The boys, Joe and Jim, aged respectively twenty and eighteen, stared at their mother in astonishment, but their father, several shades paler, ordered them from the house; then advancing toward his wife, shaking his fist and cursing her, he exclaimed:

"You damned old fool! do you think you can try to scare me? you'll find 'tain't very healthy business for you."

"Kill me, if you want to," she replied doggedly, "but you'll find it won't make you any better off; I've fixed you for that."

"What do you mean?" he asked, now thoroughly frightened.
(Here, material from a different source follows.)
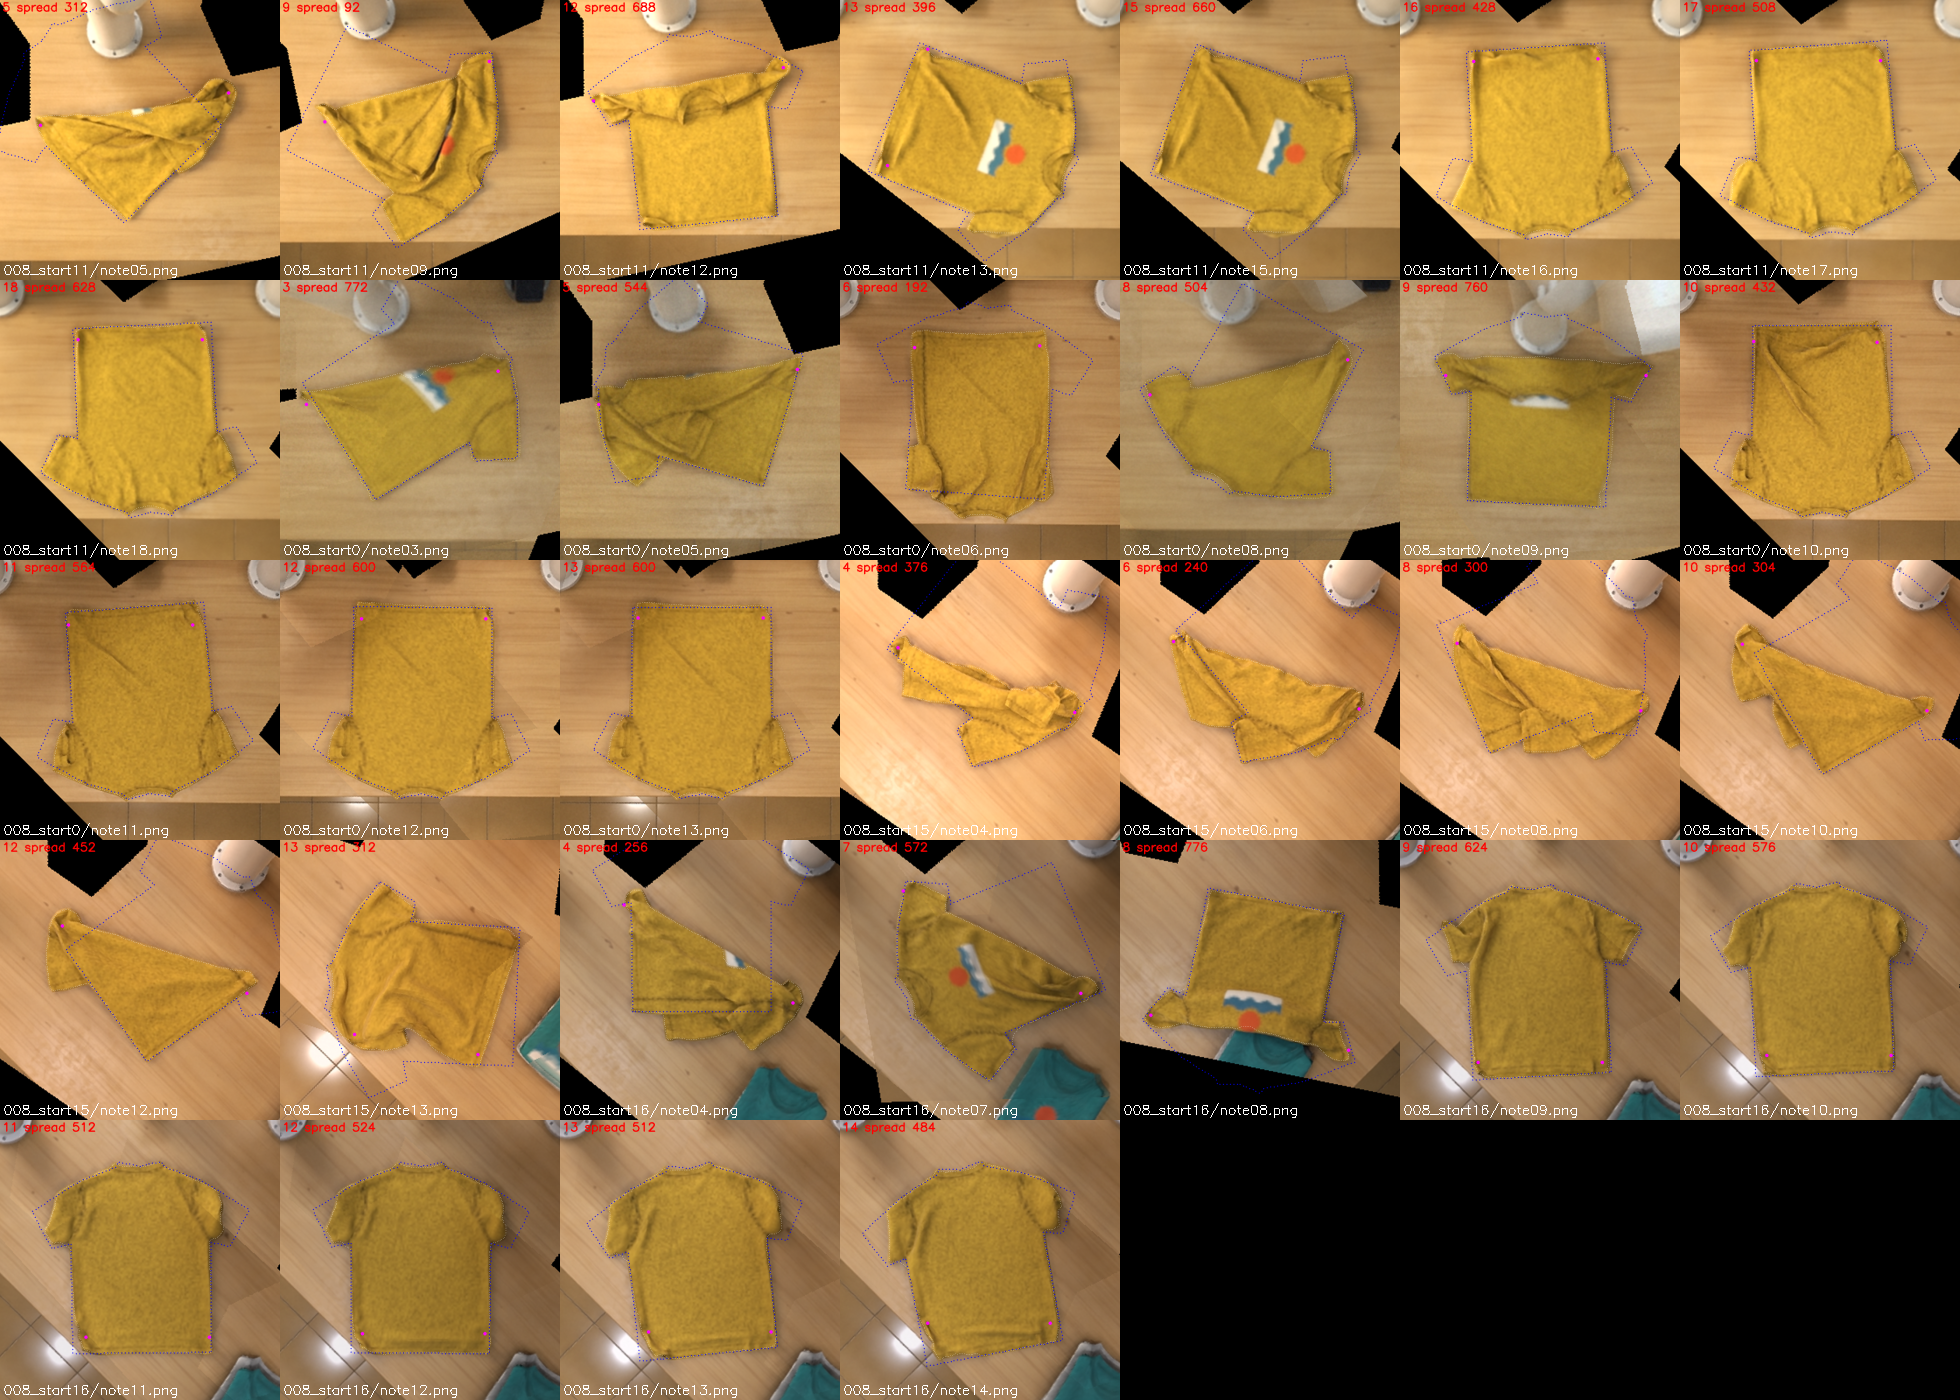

"Mean!" said his wife, as she saw that she at last had the brute in her power, "it means that you've got to let that girl alone, and behave yourself to me, or you'll wish you had, that's all."

Just then, Minty entered on the scene, her round eyes wide open with astonishment, and Lyle entering an instant later from the breakfast room, Maverick slunk away to his work.

Meanwhile, the other boarders were gathering in the breakfast room, Miss Gladden and Rutherford being the last to enter.

"Whew!" exclaimed the latter, rubbing his hands, "this seems a little wintry, doesn't it? Looks like a storm, too!"